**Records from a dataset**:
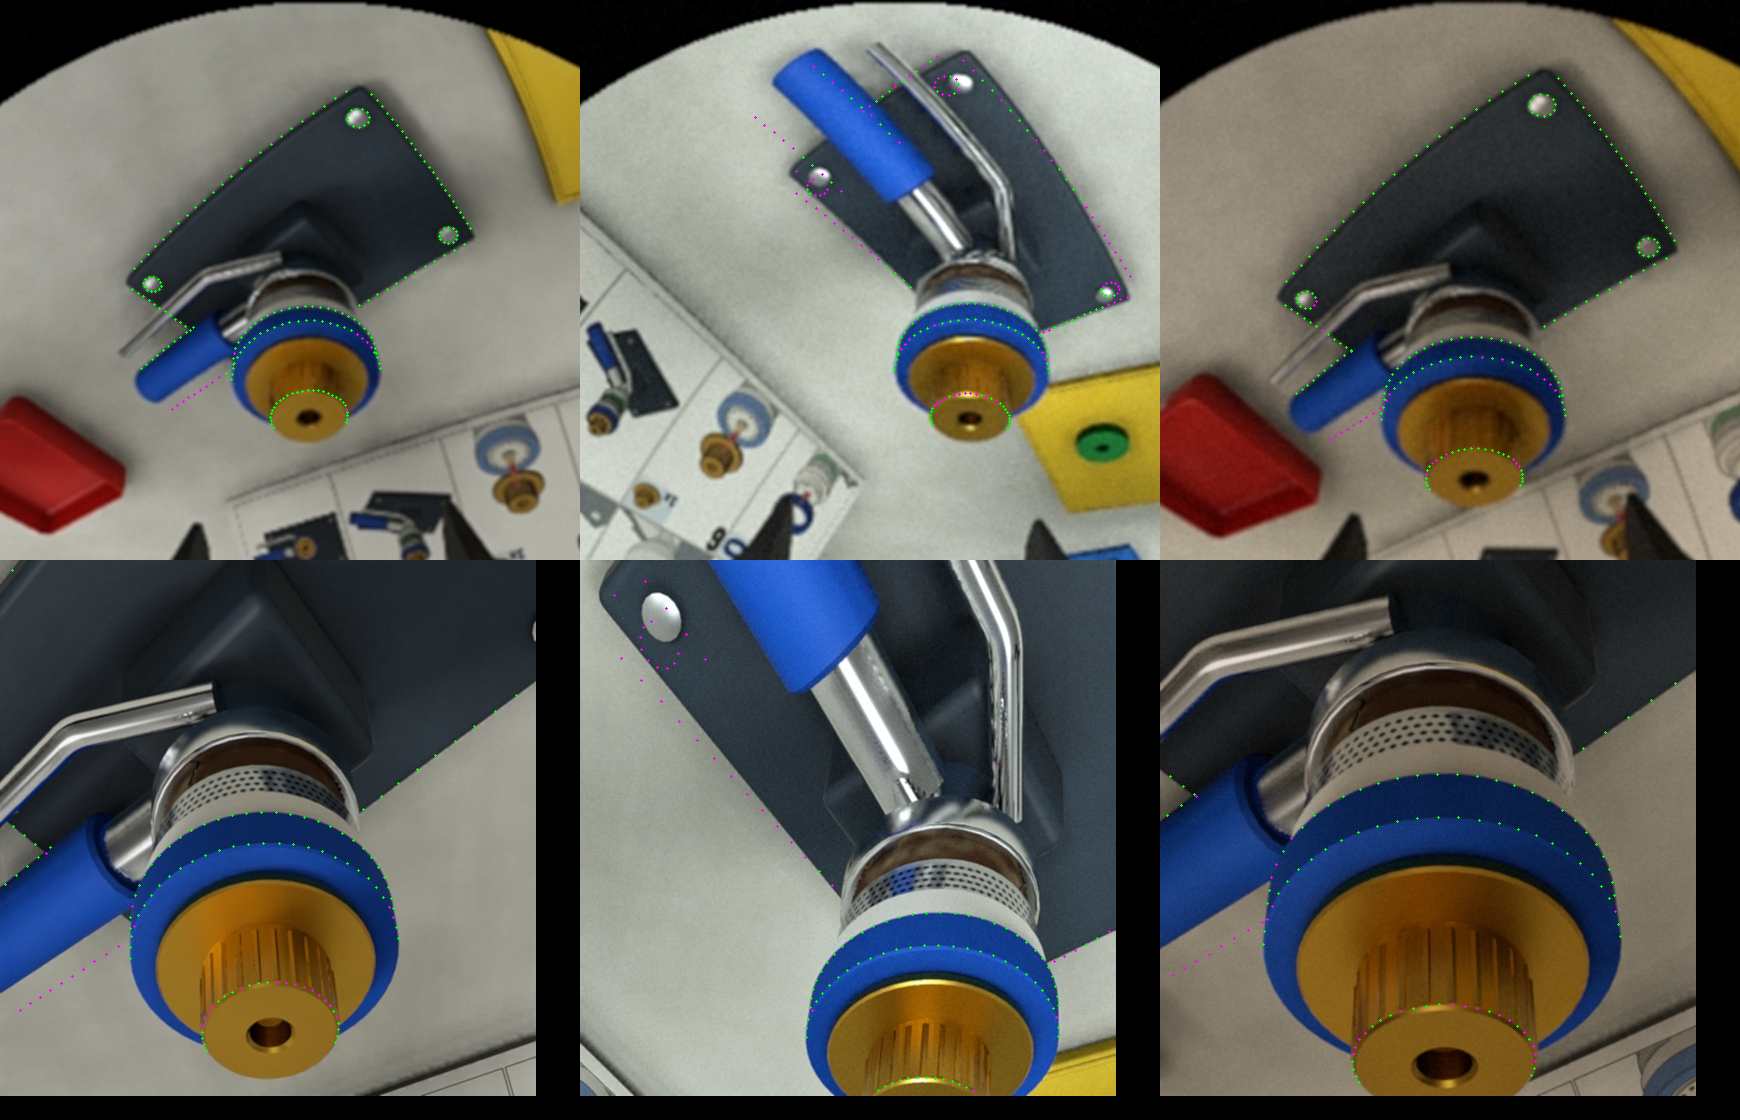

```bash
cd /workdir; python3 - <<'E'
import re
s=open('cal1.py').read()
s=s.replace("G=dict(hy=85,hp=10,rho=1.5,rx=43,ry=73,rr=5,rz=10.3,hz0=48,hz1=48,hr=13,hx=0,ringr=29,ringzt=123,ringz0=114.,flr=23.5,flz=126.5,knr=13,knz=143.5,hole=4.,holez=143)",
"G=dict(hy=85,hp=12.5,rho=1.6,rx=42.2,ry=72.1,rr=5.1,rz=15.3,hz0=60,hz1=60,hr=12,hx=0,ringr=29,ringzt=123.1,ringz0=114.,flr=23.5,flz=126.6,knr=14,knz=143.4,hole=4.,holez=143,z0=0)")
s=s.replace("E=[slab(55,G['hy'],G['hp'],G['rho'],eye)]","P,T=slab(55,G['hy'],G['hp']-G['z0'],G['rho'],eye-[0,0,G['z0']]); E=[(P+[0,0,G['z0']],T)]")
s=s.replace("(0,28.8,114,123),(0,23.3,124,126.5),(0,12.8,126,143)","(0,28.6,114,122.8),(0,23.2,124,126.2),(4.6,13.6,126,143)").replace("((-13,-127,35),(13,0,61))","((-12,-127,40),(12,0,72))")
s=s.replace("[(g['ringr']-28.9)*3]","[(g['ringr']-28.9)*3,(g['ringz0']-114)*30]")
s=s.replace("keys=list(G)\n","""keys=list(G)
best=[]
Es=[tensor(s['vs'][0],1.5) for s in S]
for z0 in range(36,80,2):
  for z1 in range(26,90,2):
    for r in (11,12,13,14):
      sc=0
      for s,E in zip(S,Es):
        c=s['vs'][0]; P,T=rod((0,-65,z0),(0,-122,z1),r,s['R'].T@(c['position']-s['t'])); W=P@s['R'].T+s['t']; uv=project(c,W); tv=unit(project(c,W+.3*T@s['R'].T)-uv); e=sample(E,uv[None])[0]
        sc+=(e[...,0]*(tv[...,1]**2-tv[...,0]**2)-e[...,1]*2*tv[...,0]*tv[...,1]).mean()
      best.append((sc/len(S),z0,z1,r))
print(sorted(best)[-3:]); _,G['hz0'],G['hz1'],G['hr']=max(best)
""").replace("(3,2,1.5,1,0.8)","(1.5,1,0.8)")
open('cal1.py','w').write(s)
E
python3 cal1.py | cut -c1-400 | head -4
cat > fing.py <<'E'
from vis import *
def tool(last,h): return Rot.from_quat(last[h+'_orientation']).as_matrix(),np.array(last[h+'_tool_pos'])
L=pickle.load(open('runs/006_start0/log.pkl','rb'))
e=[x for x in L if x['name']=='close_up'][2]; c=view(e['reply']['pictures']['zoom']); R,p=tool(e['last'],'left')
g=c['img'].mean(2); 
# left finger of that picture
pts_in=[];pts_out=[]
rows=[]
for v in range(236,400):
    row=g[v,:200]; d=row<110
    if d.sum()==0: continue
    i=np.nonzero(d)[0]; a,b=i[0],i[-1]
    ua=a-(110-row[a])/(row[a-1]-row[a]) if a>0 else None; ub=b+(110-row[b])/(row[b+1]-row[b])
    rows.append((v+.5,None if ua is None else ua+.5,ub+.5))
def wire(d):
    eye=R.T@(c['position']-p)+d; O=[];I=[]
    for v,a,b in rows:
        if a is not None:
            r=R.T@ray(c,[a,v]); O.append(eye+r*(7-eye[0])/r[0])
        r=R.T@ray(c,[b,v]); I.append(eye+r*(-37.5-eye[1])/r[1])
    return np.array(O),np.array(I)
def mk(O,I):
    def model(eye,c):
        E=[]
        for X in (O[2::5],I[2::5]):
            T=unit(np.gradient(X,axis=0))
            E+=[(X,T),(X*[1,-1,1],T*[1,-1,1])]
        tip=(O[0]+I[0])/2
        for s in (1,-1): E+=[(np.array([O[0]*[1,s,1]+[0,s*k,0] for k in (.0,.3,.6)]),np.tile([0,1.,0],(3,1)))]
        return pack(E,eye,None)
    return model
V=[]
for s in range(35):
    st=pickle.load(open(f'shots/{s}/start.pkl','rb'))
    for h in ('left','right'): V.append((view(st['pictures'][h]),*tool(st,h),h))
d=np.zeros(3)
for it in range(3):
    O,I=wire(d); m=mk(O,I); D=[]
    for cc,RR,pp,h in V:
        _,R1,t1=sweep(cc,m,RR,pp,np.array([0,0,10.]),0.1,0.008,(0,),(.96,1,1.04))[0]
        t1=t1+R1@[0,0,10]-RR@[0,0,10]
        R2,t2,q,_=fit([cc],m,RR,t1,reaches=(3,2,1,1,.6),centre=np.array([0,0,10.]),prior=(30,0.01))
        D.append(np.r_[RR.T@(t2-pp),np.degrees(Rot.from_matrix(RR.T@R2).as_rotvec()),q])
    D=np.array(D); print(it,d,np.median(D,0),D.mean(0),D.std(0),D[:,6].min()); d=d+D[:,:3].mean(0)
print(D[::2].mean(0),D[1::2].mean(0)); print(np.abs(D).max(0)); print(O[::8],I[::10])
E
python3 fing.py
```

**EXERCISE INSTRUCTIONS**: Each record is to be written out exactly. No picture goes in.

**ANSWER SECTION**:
```bash
cd /workdir; python3 - <<'E'
import re
s=open('cal1.py').read()
s=s.replace("G=dict(hy=85,hp=10,rho=1.5,rx=43,ry=73,rr=5,rz=10.3,hz0=48,hz1=48,hr=13,hx=0,ringr=29,ringzt=123,ringz0=114.,flr=23.5,flz=126.5,knr=13,knz=143.5,hole=4.,holez=143)",
"G=dict(hy=85,hp=12.5,rho=1.6,rx=42.2,ry=72.1,rr=5.1,rz=15.3,hz0=60,hz1=60,hr=12,hx=0,ringr=29,ringzt=123.1,ringz0=114.,flr=23.5,flz=126.6,knr=14,knz=143.4,hole=4.,holez=143,z0=0)")
s=s.replace("E=[slab(55,G['hy'],G['hp'],G['rho'],eye)]","P,T=slab(55,G['hy'],G['hp']-G['z0'],G['rho'],eye-[0,0,G['z0']]); E=[(P+[0,0,G['z0']],T)]")
s=s.replace("(0,28.8,114,123),(0,23.3,124,126.5),(0,12.8,126,143)","(0,28.6,114,122.8),(0,23.2,124,126.2),(4.6,13.6,126,143)").replace("((-13,-127,35),(13,0,61))","((-12,-127,40),(12,0,72))")
s=s.replace("[(g['ringr']-28.9)*3]","[(g['ringr']-28.9)*3,(g['ringz0']-114)*30]")
s=s.replace("keys=list(G)\n","""keys=list(G)
best=[]
Es=[tensor(s['vs'][0],1.5) for s in S]
for z0 in range(36,80,2):
  for z1 in range(26,90,2):
    for r in (11,12,13,14):
      sc=0
      for s,E in zip(S,Es):
        c=s['vs'][0]; P,T=rod((0,-65,z0),(0,-122,z1),r,s['R'].T@(c['position']-s['t'])); W=P@s['R'].T+s['t']; uv=project(c,W); tv=unit(project(c,W+.3*T@s['R'].T)-uv); e=sample(E,uv[None])[0]
        sc+=(e[...,0]*(tv[...,1]**2-tv[...,0]**2)-e[...,1]*2*tv[...,0]*tv[...,1]).mean()
      best.append((sc/len(S),z0,z1,r))
print(sorted(best)[-3:]); _,G['hz0'],G['hz1'],G['hr']=max(best)
""").replace("(3,2,1.5,1,0.8)","(1.5,1,0.8)")
open('cal1.py','w').write(s)
E
python3 cal1.py | cut -c1-400 | head -4
cat > fing.py <<'E'
from vis import *
def tool(last,h): return Rot.from_quat(last[h+'_orientation']).as_matrix(),np.array(last[h+'_tool_pos'])
L=pickle.load(open('runs/006_start0/log.pkl','rb'))
e=[x for x in L if x['name']=='close_up'][2]; c=view(e['reply']['pictures']['zoom']); R,p=tool(e['last'],'left')
g=c['img'].mean(2); 
# left finger of that picture
pts_in=[];pts_out=[]
rows=[]
for v in range(236,400):
    row=g[v,:200]; d=row<110
    if d.sum()==0: continue
    i=np.nonzero(d)[0]; a,b=i[0],i[-1]
    ua=a-(110-row[a])/(row[a-1]-row[a]) if a>0 else None; ub=b+(110-row[b])/(row[b+1]-row[b])
    rows.append((v+.5,None if ua is None else ua+.5,ub+.5))
def wire(d):
    eye=R.T@(c['position']-p)+d; O=[];I=[]
    for v,a,b in rows:
        if a is not None:
            r=R.T@ray(c,[a,v]); O.append(eye+r*(7-eye[0])/r[0])
        r=R.T@ray(c,[b,v]); I.append(eye+r*(-37.5-eye[1])/r[1])
    return np.array(O),np.array(I)
def mk(O,I):
    def model(eye,c):
        E=[]
        for X in (O[2::5],I[2::5]):
            T=unit(np.gradient(X,axis=0))
            E+=[(X,T),(X*[1,-1,1],T*[1,-1,1])]
        tip=(O[0]+I[0])/2
        for s in (1,-1): E+=[(np.array([O[0]*[1,s,1]+[0,s*k,0] for k in (.0,.3,.6)]),np.tile([0,1.,0],(3,1)))]
        return pack(E,eye,None)
    return model
V=[]
for s in range(35):
    st=pickle.load(open(f'shots/{s}/start.pkl','rb'))
    for h in ('left','right'): V.append((view(st['pictures'][h]),*tool(st,h),h))
d=np.zeros(3)
for it in range(3):
    O,I=wire(d); m=mk(O,I); D=[]
    for cc,RR,pp,h in V:
        _,R1,t1=sweep(cc,m,RR,pp,np.array([0,0,10.]),0.1,0.008,(0,),(.96,1,1.04))[0]
        t1=t1+R1@[0,0,10]-RR@[0,0,10]
        R2,t2,q,_=fit([cc],m,RR,t1,reaches=(3,2,1,1,.6),centre=np.array([0,0,10.]),prior=(30,0.01))
        D.append(np.r_[RR.T@(t2-pp),np.degrees(Rot.from_matrix(RR.T@R2).as_rotvec()),q])
    D=np.array(D); print(it,d,np.median(D,0),D.mean(0),D.std(0),D[:,6].min()); d=d+D[:,:3].mean(0)
print(D[::2].mean(0),D[1::2].mean(0)); print(np.abs(D).max(0)); print(O[::8],I[::10])
E
python3 fing.py
```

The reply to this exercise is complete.